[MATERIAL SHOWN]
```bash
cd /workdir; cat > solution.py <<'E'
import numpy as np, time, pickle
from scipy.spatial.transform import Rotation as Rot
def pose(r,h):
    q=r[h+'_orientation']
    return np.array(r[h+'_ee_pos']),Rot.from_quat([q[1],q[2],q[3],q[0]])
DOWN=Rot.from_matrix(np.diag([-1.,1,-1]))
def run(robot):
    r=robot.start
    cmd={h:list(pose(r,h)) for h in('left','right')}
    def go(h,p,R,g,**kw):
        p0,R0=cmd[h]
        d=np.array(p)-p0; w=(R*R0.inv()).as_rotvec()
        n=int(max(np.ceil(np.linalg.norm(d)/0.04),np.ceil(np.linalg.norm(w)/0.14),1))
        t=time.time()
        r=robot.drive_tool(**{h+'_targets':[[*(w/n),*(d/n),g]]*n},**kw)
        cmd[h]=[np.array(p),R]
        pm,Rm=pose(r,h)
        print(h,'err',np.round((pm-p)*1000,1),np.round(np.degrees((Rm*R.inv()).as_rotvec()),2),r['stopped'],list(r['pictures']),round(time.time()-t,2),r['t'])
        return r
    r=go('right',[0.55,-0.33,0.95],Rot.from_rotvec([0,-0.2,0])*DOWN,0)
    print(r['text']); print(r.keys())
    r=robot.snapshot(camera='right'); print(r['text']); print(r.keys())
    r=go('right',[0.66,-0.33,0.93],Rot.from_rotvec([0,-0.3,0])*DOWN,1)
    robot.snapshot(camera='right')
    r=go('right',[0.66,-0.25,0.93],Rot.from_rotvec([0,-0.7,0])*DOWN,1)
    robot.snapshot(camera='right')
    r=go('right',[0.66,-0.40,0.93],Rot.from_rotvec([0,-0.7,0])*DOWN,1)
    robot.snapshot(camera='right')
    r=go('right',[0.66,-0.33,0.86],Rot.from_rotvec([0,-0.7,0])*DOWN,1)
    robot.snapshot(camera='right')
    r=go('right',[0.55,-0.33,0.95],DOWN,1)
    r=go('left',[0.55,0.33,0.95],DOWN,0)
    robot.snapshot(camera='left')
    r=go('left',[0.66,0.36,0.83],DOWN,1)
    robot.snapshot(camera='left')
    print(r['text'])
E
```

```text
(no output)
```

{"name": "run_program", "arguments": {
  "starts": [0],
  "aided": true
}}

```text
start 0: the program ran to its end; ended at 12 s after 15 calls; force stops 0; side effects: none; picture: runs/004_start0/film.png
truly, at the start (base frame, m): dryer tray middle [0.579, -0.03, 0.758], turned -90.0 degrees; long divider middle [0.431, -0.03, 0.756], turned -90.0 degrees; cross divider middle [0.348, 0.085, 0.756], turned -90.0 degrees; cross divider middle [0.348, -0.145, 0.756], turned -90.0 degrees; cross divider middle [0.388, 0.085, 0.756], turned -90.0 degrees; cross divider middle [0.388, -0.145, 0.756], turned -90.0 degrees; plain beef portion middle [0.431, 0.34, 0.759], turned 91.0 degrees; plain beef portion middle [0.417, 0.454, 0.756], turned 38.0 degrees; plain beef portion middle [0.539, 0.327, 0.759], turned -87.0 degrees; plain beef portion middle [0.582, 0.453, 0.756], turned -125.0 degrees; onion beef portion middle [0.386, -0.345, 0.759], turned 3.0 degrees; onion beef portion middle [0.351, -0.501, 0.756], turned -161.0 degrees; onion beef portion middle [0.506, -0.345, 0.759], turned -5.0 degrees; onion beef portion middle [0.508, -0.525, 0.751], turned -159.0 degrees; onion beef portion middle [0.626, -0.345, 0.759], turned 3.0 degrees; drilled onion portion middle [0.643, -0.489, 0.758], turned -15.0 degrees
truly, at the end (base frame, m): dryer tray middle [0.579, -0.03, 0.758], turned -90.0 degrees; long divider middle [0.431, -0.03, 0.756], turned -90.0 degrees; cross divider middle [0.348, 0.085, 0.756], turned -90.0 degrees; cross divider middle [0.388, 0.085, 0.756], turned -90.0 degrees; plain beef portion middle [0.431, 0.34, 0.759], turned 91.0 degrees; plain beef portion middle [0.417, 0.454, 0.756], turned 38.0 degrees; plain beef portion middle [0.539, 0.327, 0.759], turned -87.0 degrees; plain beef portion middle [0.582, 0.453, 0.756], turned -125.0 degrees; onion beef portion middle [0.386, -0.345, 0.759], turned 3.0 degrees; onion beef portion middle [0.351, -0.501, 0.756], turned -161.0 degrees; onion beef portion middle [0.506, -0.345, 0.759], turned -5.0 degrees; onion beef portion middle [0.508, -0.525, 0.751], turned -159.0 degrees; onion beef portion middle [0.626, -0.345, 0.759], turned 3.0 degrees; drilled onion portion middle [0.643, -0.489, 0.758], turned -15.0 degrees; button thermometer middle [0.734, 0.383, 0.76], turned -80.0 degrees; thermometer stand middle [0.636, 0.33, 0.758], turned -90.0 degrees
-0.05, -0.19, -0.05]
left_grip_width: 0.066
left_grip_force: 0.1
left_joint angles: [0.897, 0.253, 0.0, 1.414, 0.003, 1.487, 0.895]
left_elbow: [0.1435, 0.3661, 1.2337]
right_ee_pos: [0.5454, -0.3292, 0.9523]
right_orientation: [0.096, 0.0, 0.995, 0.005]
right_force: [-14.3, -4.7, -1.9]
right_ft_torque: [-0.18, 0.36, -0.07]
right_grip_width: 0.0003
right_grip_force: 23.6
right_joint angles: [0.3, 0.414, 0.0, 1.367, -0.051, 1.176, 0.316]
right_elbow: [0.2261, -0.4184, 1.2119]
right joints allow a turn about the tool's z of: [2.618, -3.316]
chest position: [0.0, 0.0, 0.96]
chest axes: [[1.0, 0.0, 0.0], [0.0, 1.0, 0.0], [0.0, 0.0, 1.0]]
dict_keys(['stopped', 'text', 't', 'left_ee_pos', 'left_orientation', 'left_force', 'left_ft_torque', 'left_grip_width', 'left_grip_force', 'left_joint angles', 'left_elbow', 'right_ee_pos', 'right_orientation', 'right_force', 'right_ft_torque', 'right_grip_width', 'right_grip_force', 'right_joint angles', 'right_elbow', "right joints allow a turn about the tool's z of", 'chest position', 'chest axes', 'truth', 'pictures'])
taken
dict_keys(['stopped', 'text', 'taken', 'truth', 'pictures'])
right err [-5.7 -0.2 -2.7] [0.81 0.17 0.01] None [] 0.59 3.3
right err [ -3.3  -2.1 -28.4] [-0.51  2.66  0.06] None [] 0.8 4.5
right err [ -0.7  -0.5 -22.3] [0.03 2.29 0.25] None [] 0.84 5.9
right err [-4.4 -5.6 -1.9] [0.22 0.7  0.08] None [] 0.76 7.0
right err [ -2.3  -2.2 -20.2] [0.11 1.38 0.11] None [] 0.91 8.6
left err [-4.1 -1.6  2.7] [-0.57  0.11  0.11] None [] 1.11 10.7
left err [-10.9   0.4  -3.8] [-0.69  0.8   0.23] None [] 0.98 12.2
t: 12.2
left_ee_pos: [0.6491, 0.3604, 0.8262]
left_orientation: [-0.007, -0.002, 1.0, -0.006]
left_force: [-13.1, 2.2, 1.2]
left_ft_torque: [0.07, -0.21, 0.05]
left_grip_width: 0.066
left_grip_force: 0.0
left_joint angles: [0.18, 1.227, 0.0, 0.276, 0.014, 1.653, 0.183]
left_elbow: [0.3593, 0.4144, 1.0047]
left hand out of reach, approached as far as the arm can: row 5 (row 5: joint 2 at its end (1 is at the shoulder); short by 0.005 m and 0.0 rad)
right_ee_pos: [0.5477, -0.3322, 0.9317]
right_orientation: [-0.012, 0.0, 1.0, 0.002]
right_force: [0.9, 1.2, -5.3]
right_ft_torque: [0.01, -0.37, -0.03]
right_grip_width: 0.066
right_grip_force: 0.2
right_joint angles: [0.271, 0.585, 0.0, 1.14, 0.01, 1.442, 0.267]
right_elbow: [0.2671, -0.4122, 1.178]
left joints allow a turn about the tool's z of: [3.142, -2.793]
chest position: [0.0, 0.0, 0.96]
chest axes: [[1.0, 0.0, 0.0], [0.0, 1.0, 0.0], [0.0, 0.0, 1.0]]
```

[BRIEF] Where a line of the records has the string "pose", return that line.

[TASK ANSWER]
def pose(r,h):
    cmd={h:list(pose(r,h)) for h in('left','right')}
        pm,Rm=pose(r,h)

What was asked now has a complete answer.